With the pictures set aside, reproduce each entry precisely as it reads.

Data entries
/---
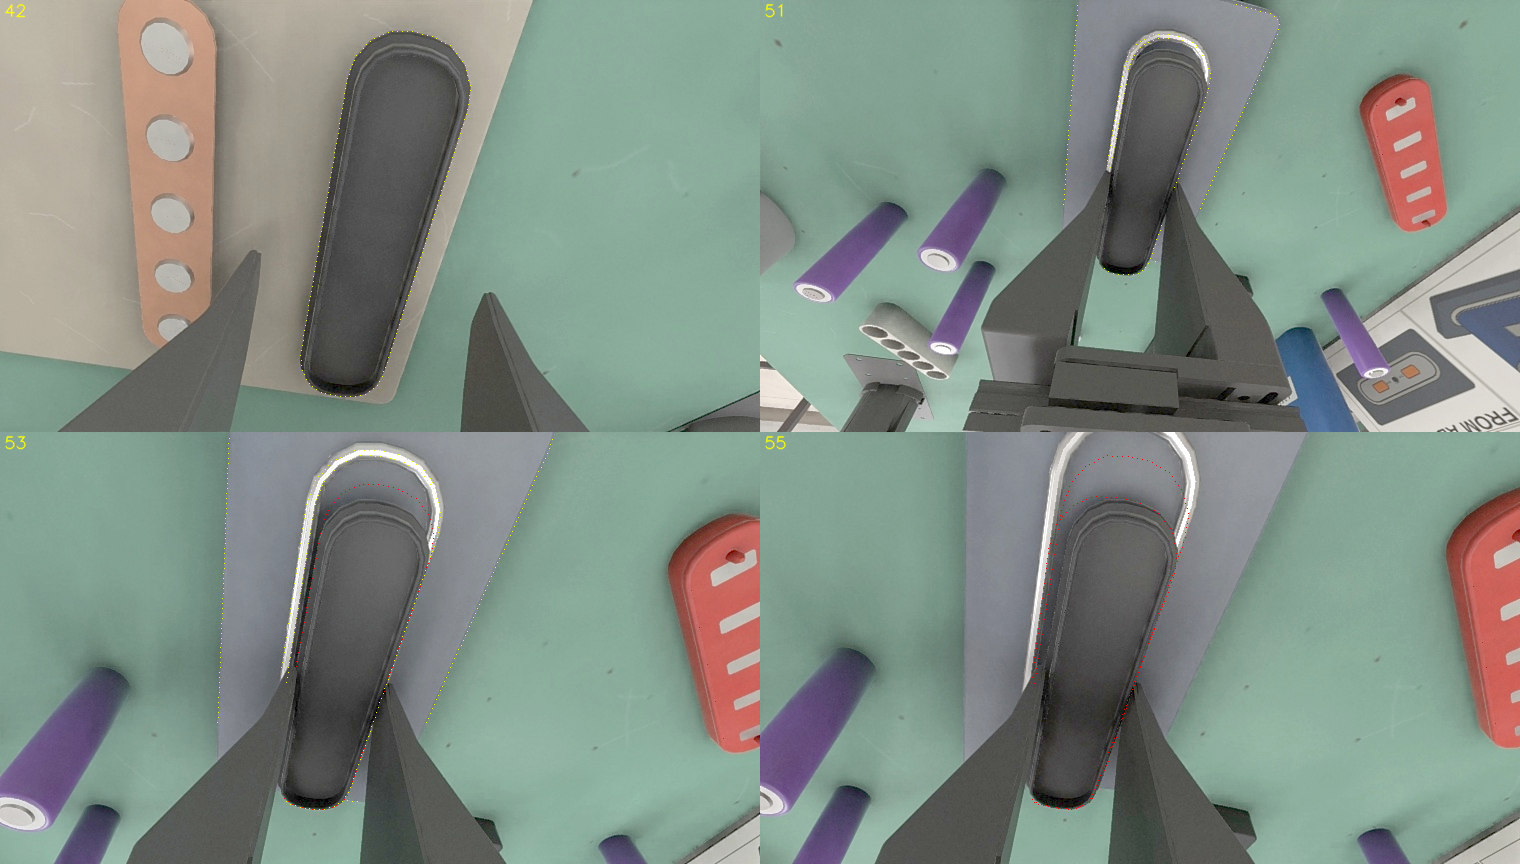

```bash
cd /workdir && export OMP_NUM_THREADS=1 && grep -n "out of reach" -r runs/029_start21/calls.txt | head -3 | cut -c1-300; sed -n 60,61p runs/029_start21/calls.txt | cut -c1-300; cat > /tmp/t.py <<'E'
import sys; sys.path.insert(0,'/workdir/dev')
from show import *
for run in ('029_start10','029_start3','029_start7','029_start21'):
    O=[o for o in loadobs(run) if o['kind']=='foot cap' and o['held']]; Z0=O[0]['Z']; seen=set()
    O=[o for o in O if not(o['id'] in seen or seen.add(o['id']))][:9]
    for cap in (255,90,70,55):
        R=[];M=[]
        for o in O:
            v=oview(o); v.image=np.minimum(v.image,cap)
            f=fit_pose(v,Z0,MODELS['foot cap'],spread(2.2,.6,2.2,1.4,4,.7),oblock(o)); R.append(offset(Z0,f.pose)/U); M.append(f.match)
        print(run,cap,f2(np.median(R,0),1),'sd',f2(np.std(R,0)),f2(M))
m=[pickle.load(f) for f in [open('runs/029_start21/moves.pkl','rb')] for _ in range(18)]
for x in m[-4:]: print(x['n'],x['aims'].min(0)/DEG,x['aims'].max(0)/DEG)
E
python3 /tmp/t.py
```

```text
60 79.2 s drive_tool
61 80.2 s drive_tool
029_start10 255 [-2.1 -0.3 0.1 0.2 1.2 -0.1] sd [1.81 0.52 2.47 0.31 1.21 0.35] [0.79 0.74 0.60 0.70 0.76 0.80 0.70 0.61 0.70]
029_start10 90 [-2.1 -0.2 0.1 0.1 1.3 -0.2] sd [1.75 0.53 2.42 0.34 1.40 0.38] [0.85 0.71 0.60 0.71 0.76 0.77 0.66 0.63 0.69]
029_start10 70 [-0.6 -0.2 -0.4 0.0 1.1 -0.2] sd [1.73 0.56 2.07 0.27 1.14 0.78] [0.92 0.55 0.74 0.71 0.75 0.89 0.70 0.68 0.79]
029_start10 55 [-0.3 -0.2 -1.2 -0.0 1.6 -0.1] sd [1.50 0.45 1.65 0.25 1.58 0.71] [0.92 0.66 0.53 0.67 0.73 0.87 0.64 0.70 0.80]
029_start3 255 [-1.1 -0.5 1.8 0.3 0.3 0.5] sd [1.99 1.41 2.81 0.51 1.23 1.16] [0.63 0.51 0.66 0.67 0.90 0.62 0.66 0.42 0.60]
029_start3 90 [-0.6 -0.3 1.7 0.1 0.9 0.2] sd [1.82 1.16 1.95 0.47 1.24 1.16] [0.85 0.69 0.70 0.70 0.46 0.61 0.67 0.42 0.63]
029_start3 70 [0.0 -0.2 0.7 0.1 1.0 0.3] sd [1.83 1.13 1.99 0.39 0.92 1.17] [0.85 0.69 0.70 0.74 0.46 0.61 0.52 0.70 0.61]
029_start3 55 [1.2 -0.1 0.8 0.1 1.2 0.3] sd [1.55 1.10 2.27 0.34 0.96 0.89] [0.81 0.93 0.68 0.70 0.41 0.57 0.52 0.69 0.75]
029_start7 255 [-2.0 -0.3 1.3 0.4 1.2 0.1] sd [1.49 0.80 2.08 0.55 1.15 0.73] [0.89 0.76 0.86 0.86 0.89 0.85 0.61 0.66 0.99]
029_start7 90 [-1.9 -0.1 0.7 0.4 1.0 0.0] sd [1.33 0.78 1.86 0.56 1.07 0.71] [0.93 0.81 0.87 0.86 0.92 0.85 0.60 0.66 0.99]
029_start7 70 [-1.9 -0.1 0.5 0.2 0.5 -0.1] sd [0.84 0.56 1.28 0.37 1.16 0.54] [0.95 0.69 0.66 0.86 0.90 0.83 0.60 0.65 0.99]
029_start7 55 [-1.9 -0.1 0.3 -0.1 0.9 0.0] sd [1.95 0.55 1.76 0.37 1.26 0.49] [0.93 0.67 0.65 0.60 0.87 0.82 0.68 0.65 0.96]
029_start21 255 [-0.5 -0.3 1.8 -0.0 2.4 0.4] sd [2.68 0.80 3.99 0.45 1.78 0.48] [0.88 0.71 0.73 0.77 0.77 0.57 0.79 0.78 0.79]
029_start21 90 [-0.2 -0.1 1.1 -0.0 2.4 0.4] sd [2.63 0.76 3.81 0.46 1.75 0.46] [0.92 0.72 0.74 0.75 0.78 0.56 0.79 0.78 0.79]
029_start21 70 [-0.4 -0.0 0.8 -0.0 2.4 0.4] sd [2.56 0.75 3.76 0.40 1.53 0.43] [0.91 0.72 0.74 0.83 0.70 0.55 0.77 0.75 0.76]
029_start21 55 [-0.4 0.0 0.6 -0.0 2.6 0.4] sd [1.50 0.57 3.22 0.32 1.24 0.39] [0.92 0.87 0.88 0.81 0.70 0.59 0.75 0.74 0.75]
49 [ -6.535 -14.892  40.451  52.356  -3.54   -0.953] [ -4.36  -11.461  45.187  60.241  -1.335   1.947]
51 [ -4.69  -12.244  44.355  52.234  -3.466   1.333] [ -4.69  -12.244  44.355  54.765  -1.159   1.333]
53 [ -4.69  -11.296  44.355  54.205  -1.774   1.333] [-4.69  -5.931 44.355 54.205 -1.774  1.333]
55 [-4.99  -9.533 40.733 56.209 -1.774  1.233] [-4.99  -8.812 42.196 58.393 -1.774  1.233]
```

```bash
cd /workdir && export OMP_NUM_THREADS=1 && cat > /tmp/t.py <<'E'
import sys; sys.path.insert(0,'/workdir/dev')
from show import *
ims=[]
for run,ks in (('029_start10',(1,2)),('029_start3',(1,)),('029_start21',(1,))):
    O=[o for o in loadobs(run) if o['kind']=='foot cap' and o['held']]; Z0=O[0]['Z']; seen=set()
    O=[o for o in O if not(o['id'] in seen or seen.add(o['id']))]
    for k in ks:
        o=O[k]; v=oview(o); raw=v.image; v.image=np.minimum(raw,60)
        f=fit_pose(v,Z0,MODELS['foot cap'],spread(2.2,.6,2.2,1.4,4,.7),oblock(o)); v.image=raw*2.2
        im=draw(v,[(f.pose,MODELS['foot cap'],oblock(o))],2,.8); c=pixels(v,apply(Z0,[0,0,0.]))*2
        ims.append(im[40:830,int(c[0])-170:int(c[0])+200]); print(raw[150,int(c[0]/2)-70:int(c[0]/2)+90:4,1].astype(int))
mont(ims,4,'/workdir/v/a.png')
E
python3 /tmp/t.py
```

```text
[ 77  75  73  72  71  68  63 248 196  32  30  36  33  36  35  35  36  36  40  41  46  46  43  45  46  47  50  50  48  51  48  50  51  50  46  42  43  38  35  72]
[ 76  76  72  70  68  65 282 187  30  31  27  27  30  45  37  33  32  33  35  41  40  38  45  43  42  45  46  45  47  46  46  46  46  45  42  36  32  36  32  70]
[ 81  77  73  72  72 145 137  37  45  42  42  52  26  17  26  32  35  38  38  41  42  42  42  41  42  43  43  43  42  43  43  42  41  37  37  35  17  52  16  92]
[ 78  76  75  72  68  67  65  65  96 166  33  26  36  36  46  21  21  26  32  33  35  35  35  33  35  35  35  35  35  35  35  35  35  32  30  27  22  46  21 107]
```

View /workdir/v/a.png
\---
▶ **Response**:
```bash
cd /workdir && export OMP_NUM_THREADS=1 && grep -n "out of reach" -r runs/029_start21/calls.txt | head -3 | cut -c1-300; sed -n 60,61p runs/029_start21/calls.txt | cut -c1-300; cat > /tmp/t.py <<'E'
import sys; sys.path.insert(0,'/workdir/dev')
from show import *
for run in ('029_start10','029_start3','029_start7','029_start21'):
    O=[o for o in loadobs(run) if o['kind']=='foot cap' and o['held']]; Z0=O[0]['Z']; seen=set()
    O=[o for o in O if not(o['id'] in seen or seen.add(o['id']))][:9]
    for cap in (255,90,70,55):
        R=[];M=[]
        for o in O:
            v=oview(o); v.image=np.minimum(v.image,cap)
            f=fit_pose(v,Z0,MODELS['foot cap'],spread(2.2,.6,2.2,1.4,4,.7),oblock(o)); R.append(offset(Z0,f.pose)/U); M.append(f.match)
        print(run,cap,f2(np.median(R,0),1),'sd',f2(np.std(R,0)),f2(M))
m=[pickle.load(f) for f in [open('runs/029_start21/moves.pkl','rb')] for _ in range(18)]
for x in m[-4:]: print(x['n'],x['aims'].min(0)/DEG,x['aims'].max(0)/DEG)
E
python3 /tmp/t.py
```

```text
60 79.2 s drive_tool
61 80.2 s drive_tool
029_start10 255 [-2.1 -0.3 0.1 0.2 1.2 -0.1] sd [1.81 0.52 2.47 0.31 1.21 0.35] [0.79 0.74 0.60 0.70 0.76 0.80 0.70 0.61 0.70]
029_start10 90 [-2.1 -0.2 0.1 0.1 1.3 -0.2] sd [1.75 0.53 2.42 0.34 1.40 0.38] [0.85 0.71 0.60 0.71 0.76 0.77 0.66 0.63 0.69]
029_start10 70 [-0.6 -0.2 -0.4 0.0 1.1 -0.2] sd [1.73 0.56 2.07 0.27 1.14 0.78] [0.92 0.55 0.74 0.71 0.75 0.89 0.70 0.68 0.79]
029_start10 55 [-0.3 -0.2 -1.2 -0.0 1.6 -0.1] sd [1.50 0.45 1.65 0.25 1.58 0.71] [0.92 0.66 0.53 0.67 0.73 0.87 0.64 0.70 0.80]
029_start3 255 [-1.1 -0.5 1.8 0.3 0.3 0.5] sd [1.99 1.41 2.81 0.51 1.23 1.16] [0.63 0.51 0.66 0.67 0.90 0.62 0.66 0.42 0.60]
029_start3 90 [-0.6 -0.3 1.7 0.1 0.9 0.2] sd [1.82 1.16 1.95 0.47 1.24 1.16] [0.85 0.69 0.70 0.70 0.46 0.61 0.67 0.42 0.63]
029_start3 70 [0.0 -0.2 0.7 0.1 1.0 0.3] sd [1.83 1.13 1.99 0.39 0.92 1.17] [0.85 0.69 0.70 0.74 0.46 0.61 0.52 0.70 0.61]
029_start3 55 [1.2 -0.1 0.8 0.1 1.2 0.3] sd [1.55 1.10 2.27 0.34 0.96 0.89] [0.81 0.93 0.68 0.70 0.41 0.57 0.52 0.69 0.75]
029_start7 255 [-2.0 -0.3 1.3 0.4 1.2 0.1] sd [1.49 0.80 2.08 0.55 1.15 0.73] [0.89 0.76 0.86 0.86 0.89 0.85 0.61 0.66 0.99]
029_start7 90 [-1.9 -0.1 0.7 0.4 1.0 0.0] sd [1.33 0.78 1.86 0.56 1.07 0.71] [0.93 0.81 0.87 0.86 0.92 0.85 0.60 0.66 0.99]
029_start7 70 [-1.9 -0.1 0.5 0.2 0.5 -0.1] sd [0.84 0.56 1.28 0.37 1.16 0.54] [0.95 0.69 0.66 0.86 0.90 0.83 0.60 0.65 0.99]
029_start7 55 [-1.9 -0.1 0.3 -0.1 0.9 0.0] sd [1.95 0.55 1.76 0.37 1.26 0.49] [0.93 0.67 0.65 0.60 0.87 0.82 0.68 0.65 0.96]
029_start21 255 [-0.5 -0.3 1.8 -0.0 2.4 0.4] sd [2.68 0.80 3.99 0.45 1.78 0.48] [0.88 0.71 0.73 0.77 0.77 0.57 0.79 0.78 0.79]
029_start21 90 [-0.2 -0.1 1.1 -0.0 2.4 0.4] sd [2.63 0.76 3.81 0.46 1.75 0.46] [0.92 0.72 0.74 0.75 0.78 0.56 0.79 0.78 0.79]
029_start21 70 [-0.4 -0.0 0.8 -0.0 2.4 0.4] sd [2.56 0.75 3.76 0.40 1.53 0.43] [0.91 0.72 0.74 0.83 0.70 0.55 0.77 0.75 0.76]
029_start21 55 [-0.4 0.0 0.6 -0.0 2.6 0.4] sd [1.50 0.57 3.22 0.32 1.24 0.39] [0.92 0.87 0.88 0.81 0.70 0.59 0.75 0.74 0.75]
49 [ -6.535 -14.892  40.451  52.356  -3.54   -0.953] [ -4.36  -11.461  45.187  60.241  -1.335   1.947]
51 [ -4.69  -12.244  44.355  52.234  -3.466   1.333] [ -4.69  -12.244  44.355  54.765  -1.159   1.333]
53 [ -4.69  -11.296  44.355  54.205  -1.774   1.333] [-4.69  -5.931 44.355 54.205 -1.774  1.333]
55 [-4.99  -9.533 40.733 56.209 -1.774  1.233] [-4.99  -8.812 42.196 58.393 -1.774  1.233]
```

```bash
cd /workdir && export OMP_NUM_THREADS=1 && cat > /tmp/t.py <<'E'
import sys; sys.path.insert(0,'/workdir/dev')
from show import *
ims=[]
for run,ks in (('029_start10',(1,2)),('029_start3',(1,)),('029_start21',(1,))):
    O=[o for o in loadobs(run) if o['kind']=='foot cap' and o['held']]; Z0=O[0]['Z']; seen=set()
    O=[o for o in O if not(o['id'] in seen or seen.add(o['id']))]
    for k in ks:
        o=O[k]; v=oview(o); raw=v.image; v.image=np.minimum(raw,60)
        f=fit_pose(v,Z0,MODELS['foot cap'],spread(2.2,.6,2.2,1.4,4,.7),oblock(o)); v.image=raw*2.2
        im=draw(v,[(f.pose,MODELS['foot cap'],oblock(o))],2,.8); c=pixels(v,apply(Z0,[0,0,0.]))*2
        ims.append(im[40:830,int(c[0])-170:int(c[0])+200]); print(raw[150,int(c[0]/2)-70:int(c[0]/2)+90:4,1].astype(int))
mont(ims,4,'/workdir/v/a.png')
E
python3 /tmp/t.py
```

```text
[ 77  75  73  72  71  68  63 248 196  32  30  36  33  36  35  35  36  36  40  41  46  46  43  45  46  47  50  50  48  51  48  50  51  50  46  42  43  38  35  72]
[ 76  76  72  70  68  65 282 187  30  31  27  27  30  45  37  33  32  33  35  41  40  38  45  43  42  45  46  45  47  46  46  46  46  45  42  36  32  36  32  70]
[ 81  77  73  72  72 145 137  37  45  42  42  52  26  17  26  32  35  38  38  41  42  42  42  41  42  43  43  43  42  43  43  42  41  37  37  35  17  52  16  92]
[ 78  76  75  72  68  67  65  65  96 166  33  26  36  36  46  21  21  26  32  33  35  35  35  33  35  35  35  35  35  35  35  35  35  32  30  27  22  46  21 107]
```

View /workdir/v/a.png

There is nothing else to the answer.